Do you have any suggestion to approximate g with a single Taylor model in this case?

julia> num(tm) / denom(tm)

ArgumentError: Division does not define a Taylor1 polynomial;
order k=0 => coeff[0]=∅.

Stacktrace:
 [1] divfactorization at /home/mforets/.julia/packages/TaylorSeries/4PYzx/src/arithmetic.jl:462 [inlined]
 [2] /(::Taylor1{Interval{Float64}}, ::Taylor1{Interval{Float64}}) at /home/mforets/.julia/packages/TaylorSeries/4PYzx/src/arithmetic.jl:421
 [3] inv at ./number.jl:199 [inlined]
 [4] _rpa(::Type{TaylorModel1}, ::typeof(inv), ::Interval{Float64}, ::Interval{Float64}, ::Int64) at /home/mforets/.julia/dev/TaylorModels/src/rpa_functions.jl:26
 [5] rpa(::Function, ::TaylorModel1{Interval{Float64},Float64}) at /home/mforets/.julia/dev/TaylorModels/src/rpa_functions.jl:105
 [6] inv at /home/mforets/.julia/dev/TaylorModels/src/rpa_functions.jl:284 [inlined]
 [7] basediv at /home/mforets/.julia/dev/TaylorModels/src/arithmetic.jl:48 [inlined]
 [8] /(::TaylorModel1{Interval{Float64},Float64}, ::TaylorModel1{Interval{Float64},Float64}) at /home/mforets/.julia/dev/TaylorModels/src/arithmetic.jl:171
 [9] top-level scope at In[48]:1
 [10] include_string(::Function, ::Module, ::String, ::String) at ./loading.jl:1091

[lbenet]

Sorry for responding with such a loooong delay...

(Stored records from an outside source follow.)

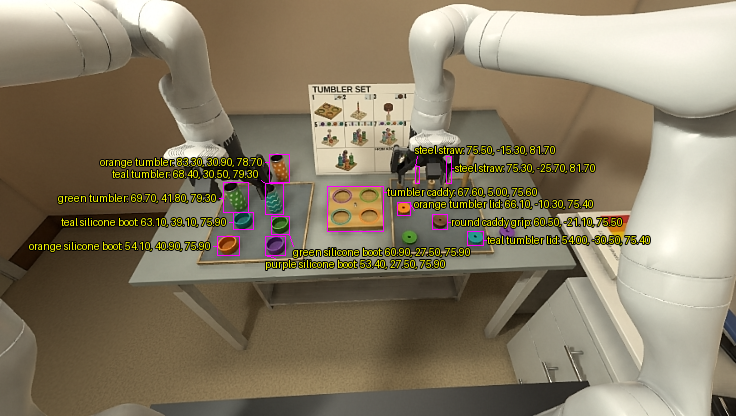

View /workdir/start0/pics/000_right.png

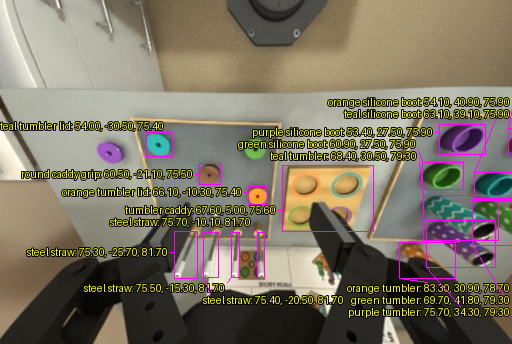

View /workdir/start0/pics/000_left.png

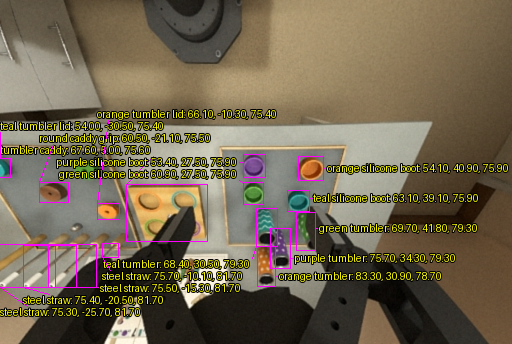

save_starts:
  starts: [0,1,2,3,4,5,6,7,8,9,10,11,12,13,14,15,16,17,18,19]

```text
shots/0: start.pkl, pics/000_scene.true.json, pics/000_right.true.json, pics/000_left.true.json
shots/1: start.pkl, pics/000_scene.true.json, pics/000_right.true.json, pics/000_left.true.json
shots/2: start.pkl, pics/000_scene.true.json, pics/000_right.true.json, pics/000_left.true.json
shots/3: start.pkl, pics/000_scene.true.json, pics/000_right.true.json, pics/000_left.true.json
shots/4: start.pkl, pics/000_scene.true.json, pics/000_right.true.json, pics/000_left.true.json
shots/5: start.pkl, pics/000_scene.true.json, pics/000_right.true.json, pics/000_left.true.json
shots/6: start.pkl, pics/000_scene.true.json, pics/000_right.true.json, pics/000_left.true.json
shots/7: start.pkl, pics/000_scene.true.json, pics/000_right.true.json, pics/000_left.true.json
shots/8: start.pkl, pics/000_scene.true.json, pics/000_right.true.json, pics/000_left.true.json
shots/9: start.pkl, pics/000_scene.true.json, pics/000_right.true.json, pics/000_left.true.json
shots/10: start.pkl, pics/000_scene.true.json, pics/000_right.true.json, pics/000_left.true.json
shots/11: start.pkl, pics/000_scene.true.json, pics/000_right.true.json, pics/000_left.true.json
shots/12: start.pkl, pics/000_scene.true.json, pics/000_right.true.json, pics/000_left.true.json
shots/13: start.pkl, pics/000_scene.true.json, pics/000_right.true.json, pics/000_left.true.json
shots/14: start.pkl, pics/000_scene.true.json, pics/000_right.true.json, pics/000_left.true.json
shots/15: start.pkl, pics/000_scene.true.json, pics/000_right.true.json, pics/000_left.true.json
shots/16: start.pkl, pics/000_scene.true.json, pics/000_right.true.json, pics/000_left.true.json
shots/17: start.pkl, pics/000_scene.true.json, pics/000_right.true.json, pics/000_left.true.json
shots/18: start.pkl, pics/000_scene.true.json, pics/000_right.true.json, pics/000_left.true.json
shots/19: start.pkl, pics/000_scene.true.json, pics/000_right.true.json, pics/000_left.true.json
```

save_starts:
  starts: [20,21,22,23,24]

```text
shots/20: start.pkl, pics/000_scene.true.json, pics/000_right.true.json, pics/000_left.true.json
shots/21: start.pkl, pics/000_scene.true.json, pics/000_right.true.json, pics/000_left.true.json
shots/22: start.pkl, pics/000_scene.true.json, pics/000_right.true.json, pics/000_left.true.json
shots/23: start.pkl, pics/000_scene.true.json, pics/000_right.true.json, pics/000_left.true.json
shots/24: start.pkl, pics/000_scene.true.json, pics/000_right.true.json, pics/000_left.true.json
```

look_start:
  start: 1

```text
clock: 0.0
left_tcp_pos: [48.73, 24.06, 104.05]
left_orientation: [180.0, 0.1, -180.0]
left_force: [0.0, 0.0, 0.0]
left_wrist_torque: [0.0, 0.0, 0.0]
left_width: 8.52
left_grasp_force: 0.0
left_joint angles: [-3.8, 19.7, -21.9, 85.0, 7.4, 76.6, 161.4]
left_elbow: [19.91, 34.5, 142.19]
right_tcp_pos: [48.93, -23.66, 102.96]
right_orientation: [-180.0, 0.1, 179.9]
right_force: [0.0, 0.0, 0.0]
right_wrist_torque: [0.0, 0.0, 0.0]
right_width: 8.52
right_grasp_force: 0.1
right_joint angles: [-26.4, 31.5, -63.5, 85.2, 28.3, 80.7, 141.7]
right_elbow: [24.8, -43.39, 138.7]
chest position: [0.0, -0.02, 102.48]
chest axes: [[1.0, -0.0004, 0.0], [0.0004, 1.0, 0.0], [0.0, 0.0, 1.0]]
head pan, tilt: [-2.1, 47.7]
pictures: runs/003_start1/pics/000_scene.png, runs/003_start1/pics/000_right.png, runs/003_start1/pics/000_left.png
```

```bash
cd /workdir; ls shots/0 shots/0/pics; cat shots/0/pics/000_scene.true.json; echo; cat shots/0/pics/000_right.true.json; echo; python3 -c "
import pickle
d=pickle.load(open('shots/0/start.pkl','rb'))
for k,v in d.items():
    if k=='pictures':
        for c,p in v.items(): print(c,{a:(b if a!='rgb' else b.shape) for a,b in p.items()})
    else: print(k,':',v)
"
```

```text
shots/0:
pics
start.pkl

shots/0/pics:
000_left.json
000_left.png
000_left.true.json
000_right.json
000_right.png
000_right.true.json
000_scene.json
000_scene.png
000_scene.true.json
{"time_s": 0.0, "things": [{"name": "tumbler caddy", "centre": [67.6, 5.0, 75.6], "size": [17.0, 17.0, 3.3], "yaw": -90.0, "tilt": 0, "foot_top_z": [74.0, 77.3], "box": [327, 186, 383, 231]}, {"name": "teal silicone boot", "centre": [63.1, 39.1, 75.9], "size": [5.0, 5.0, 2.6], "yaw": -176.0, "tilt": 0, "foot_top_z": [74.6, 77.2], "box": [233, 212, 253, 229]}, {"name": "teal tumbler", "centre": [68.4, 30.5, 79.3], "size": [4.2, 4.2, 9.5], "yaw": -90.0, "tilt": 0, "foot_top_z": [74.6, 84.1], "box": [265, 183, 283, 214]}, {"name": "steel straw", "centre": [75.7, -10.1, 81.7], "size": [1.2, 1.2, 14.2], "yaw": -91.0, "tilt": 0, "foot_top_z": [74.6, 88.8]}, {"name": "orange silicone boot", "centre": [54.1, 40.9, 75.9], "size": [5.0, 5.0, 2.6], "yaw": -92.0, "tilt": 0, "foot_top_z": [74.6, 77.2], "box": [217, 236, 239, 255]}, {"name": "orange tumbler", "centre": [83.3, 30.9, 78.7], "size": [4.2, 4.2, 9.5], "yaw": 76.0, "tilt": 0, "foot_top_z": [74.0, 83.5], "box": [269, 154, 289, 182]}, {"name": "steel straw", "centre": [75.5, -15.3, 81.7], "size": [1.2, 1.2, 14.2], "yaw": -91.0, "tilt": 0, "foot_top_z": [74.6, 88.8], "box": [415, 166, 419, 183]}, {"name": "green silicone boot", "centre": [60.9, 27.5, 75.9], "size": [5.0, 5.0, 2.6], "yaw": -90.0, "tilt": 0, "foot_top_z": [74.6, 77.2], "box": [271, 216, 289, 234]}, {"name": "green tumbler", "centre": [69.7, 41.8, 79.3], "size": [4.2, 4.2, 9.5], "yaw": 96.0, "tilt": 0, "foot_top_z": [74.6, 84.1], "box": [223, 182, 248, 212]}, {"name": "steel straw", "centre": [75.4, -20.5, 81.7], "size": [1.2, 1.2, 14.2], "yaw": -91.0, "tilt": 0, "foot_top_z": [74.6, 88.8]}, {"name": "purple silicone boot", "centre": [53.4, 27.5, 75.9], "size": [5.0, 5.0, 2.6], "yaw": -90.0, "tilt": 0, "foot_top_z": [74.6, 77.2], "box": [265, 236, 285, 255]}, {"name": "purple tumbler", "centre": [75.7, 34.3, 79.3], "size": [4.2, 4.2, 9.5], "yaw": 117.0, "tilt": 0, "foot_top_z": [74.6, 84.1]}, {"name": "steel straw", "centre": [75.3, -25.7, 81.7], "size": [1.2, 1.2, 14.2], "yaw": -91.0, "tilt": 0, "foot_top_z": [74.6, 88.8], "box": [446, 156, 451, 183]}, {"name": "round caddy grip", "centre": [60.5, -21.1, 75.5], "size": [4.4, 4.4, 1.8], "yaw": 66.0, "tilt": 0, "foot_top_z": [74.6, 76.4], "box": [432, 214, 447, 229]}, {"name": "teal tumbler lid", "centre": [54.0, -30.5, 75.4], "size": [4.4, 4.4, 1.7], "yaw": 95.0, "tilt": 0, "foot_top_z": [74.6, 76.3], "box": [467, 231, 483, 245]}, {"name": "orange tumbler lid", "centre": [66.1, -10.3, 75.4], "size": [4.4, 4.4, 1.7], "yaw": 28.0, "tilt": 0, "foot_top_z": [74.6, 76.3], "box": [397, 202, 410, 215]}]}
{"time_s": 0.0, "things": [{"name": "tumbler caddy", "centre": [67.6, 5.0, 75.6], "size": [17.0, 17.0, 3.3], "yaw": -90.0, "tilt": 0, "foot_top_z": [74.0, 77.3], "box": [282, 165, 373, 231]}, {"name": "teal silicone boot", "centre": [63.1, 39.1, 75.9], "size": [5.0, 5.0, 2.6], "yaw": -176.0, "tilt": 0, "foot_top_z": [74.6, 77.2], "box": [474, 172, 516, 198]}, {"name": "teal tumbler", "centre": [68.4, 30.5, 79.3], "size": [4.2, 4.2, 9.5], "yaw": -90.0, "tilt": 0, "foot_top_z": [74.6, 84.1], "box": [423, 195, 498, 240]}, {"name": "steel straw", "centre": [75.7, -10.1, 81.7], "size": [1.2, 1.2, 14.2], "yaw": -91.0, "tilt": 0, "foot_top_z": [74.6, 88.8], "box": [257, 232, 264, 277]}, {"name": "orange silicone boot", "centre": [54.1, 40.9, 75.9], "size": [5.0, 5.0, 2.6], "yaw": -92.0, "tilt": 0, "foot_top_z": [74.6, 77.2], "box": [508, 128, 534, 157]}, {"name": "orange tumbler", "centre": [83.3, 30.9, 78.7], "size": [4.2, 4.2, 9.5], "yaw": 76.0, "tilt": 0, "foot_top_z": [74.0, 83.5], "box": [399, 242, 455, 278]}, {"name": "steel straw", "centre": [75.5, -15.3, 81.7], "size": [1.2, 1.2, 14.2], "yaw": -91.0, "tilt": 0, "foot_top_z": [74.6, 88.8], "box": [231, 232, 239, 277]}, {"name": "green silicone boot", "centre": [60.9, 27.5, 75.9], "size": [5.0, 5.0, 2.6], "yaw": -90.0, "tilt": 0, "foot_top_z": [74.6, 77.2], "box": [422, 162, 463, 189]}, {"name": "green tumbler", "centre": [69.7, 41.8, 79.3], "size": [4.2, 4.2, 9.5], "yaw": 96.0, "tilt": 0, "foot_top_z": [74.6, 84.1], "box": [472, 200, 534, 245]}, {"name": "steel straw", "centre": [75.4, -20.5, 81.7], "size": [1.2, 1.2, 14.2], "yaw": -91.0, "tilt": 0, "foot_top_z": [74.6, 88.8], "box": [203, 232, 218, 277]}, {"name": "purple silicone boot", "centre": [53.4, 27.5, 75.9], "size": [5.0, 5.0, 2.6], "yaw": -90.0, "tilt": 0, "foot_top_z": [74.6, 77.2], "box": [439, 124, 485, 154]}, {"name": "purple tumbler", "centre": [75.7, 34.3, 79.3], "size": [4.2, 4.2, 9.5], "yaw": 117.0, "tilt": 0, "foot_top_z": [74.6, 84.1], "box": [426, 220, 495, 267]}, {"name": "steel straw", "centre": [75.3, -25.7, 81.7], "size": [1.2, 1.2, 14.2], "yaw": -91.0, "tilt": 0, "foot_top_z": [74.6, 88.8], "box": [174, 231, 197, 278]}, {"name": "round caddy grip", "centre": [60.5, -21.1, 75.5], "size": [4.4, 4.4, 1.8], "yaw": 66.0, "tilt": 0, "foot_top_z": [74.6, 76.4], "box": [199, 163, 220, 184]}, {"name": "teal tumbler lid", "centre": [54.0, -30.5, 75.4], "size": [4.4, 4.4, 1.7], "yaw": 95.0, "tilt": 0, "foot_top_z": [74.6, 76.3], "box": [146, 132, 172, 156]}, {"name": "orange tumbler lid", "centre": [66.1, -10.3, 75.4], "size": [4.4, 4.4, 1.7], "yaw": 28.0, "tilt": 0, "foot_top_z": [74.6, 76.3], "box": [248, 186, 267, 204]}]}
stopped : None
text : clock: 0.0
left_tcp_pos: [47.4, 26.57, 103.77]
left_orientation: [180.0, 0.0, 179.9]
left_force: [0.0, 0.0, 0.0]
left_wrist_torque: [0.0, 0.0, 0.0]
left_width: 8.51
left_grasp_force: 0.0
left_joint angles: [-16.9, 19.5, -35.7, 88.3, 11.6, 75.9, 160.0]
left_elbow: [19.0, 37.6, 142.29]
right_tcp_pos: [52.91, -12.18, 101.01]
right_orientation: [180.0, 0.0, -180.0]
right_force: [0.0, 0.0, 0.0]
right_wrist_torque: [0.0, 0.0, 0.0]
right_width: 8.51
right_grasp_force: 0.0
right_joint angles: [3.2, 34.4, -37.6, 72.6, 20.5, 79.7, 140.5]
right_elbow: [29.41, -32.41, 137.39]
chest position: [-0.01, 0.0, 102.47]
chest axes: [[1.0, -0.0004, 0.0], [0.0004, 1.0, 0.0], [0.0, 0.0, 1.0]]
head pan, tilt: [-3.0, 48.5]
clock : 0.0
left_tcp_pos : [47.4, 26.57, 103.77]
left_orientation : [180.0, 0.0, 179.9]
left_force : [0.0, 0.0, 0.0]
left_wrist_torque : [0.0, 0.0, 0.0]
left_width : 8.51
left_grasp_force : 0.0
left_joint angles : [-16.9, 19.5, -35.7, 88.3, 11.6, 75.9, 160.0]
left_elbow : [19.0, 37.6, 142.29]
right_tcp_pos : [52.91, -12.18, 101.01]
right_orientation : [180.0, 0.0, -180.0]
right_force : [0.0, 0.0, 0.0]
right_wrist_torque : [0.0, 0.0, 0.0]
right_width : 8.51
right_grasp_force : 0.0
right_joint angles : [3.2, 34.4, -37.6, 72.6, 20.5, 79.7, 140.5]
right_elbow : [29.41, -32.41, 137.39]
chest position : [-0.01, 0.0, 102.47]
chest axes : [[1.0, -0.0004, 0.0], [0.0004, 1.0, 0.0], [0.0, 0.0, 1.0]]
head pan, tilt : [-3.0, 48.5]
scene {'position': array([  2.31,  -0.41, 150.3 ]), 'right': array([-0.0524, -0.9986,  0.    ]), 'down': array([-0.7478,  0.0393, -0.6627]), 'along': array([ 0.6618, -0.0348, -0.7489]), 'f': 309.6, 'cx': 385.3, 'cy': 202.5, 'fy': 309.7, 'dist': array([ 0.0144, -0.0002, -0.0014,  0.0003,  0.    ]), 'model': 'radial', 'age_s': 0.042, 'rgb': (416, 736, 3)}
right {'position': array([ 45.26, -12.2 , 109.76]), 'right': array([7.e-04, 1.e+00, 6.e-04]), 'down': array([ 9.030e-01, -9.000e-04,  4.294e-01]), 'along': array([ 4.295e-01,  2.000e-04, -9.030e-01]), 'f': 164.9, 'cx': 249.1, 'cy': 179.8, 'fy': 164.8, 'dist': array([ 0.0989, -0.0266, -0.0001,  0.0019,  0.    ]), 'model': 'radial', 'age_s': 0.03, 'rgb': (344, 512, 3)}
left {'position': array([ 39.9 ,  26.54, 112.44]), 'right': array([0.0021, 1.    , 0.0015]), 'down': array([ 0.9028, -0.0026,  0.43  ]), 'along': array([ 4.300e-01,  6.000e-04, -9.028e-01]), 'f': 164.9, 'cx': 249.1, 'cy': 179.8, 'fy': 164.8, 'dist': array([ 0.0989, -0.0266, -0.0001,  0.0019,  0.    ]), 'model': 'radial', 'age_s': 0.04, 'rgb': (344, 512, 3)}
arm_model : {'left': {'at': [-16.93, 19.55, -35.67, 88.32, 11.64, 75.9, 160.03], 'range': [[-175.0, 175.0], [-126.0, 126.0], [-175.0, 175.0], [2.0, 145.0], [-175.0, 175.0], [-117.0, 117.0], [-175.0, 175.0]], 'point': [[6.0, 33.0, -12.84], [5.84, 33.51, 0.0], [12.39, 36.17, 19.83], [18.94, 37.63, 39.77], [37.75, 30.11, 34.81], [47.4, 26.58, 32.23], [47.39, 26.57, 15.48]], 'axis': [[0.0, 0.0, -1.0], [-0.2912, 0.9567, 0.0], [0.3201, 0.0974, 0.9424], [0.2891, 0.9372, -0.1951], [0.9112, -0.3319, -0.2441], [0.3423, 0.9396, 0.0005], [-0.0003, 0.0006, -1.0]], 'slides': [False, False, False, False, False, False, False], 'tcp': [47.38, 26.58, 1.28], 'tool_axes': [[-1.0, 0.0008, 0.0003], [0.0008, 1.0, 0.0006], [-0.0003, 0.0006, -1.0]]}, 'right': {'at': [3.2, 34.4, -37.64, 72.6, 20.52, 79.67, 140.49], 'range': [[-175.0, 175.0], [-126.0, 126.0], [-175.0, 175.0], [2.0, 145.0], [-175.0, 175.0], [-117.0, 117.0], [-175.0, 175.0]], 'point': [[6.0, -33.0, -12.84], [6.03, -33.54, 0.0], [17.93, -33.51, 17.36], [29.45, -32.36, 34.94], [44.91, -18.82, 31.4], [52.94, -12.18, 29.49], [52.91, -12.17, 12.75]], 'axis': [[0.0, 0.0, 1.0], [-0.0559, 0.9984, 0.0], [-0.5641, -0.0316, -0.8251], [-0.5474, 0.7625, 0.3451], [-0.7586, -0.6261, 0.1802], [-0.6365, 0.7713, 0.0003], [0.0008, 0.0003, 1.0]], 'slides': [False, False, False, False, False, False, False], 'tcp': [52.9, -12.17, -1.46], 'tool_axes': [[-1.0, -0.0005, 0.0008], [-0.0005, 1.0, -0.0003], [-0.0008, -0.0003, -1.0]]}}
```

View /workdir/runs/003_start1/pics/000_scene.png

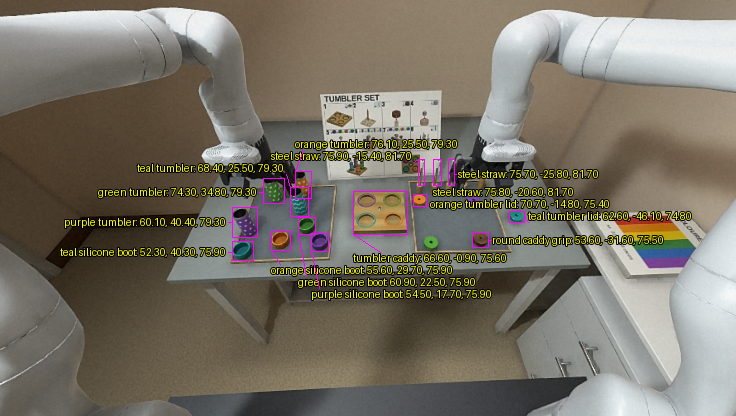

You are right, the problem of using TaylorModel1 is related to the fact that there is no zero-order term in the denominator (and numerator). Notice that this problem does not arise for Taylor1. The trick is related to the fact that division is overloaded for Taylor1 in such a way that it factors out the common powers (in the independent variable) in the numerator and denominator, which in this case are both of order 2, and then the answer is a constant (1 in this example). I should look up the thesis of Mioara Joldes, but if I recall correctly, this can't be done with TaylorModel1s, simply because the remainder is absolute.

Yet, this is actually possible with RTaylorModel1s, which is the type of example motivating their introduction. The difference with TaylorModel1 is that the remainder includes an appropriate power of the independent variable, and in that sense is relative. This subtlety allows to factorize out the common powers, like in this case.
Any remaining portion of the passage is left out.